This method can also be used to represent "aligned"
coordinates, which would typically result from some post-acquisition
alignment of the volume to a standard orientation (e.g., the same
subject on another day, or a rigid rotation to true anatomical
orientation from the tilted position of the subject in the scanner).

The NifTI standard allows for orientation reversing transforms, but in this post I focus on proper rotations. These rigid motions must preserve volume and orientation; rigidity necessitates linearity. Being a geometric property, volume is preserved when this linear transformation is an isometry; which is to say, for some matrix $A$, $A A^T = I$. Moreover, orientation is preserved when $\det(A) > 0$. The intersection of all these requirements is the group of 3D rotations, usually referred to as the special orthogonal group,

\[\begin{equation*} SO(3) = \{ A \in Mat(3, \mathbb{R}) \ | \ AA^T =A^TA =I \ \& \ \det(A)=1 \}. \end{equation*}\]
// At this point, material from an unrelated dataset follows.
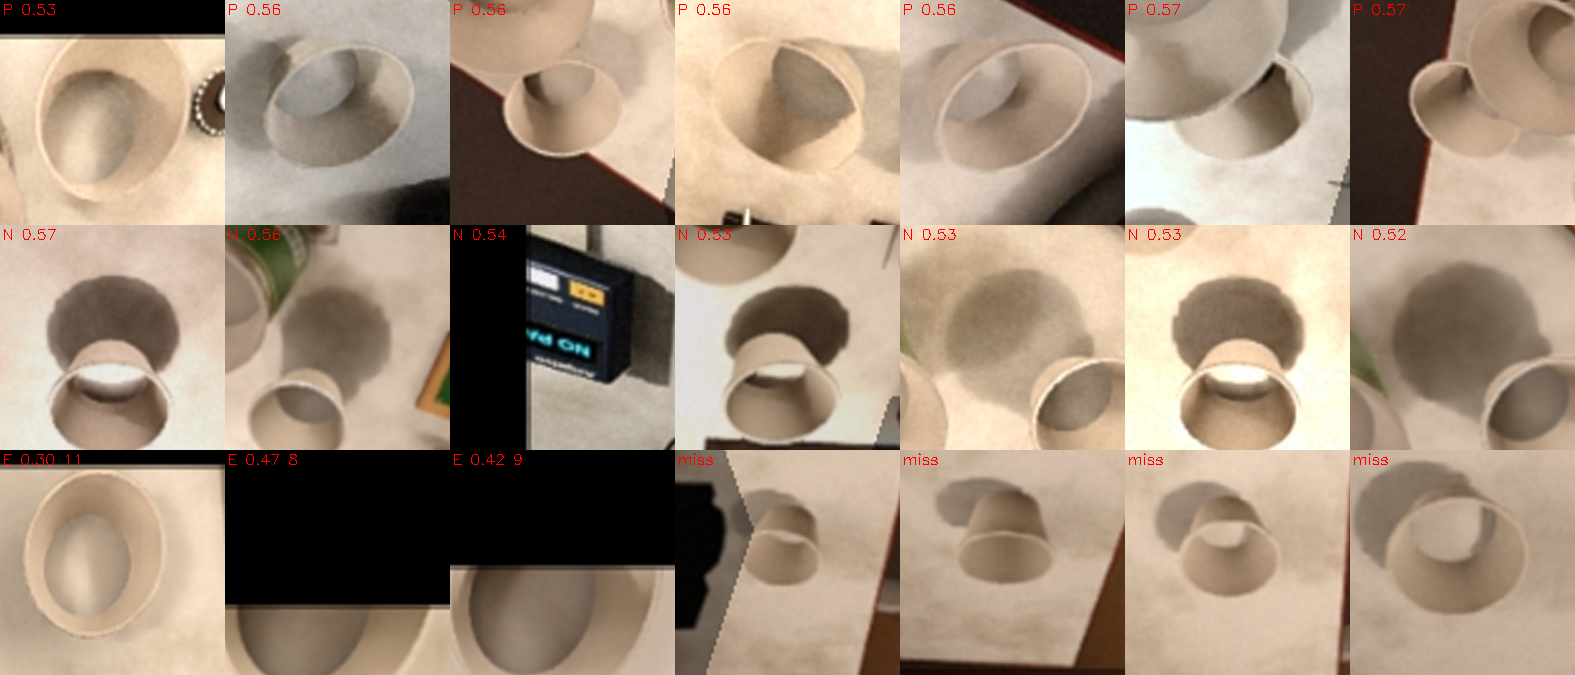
A final affine transform that rotates and translates image coordinates and is of the form

\[\begin{equation*} \vec{v} = A \vec{x} + \vec{q}, \quad \text{where } A \in SO(3), \ \vec{q}, \vec{x} \in \mathbb{Z}^3. \end{equation*}\]

Getting to the point, $A$ isn’t what gets stored. Instead four numbers representing a unit quaternion. It seems a point in $S^3 \subsetneq \mathbb{H}$ can represent a 3D rotation. More than that, there’s a surjective homomorphism from $S^3 \subsetneq \mathbb{H}$ to $SO(3)$. Which means $S^3 \Big/\sim$ parameterizes $SO(3)$. Pretty amazing. But what’s going on here? To understand more I explore the structure and shape of $SO(3)$ in the next section.

Topology of $SO(3)$

Leonhard Euler, so long ago, discovered that $A \in SO(3)$ fixes a vector; the line through this vector is called the axis of rotation. Below is a lemma that recapitulates and generalizes this fact for rigid rotations in $\mathbb{R}^N$, for odd $N$.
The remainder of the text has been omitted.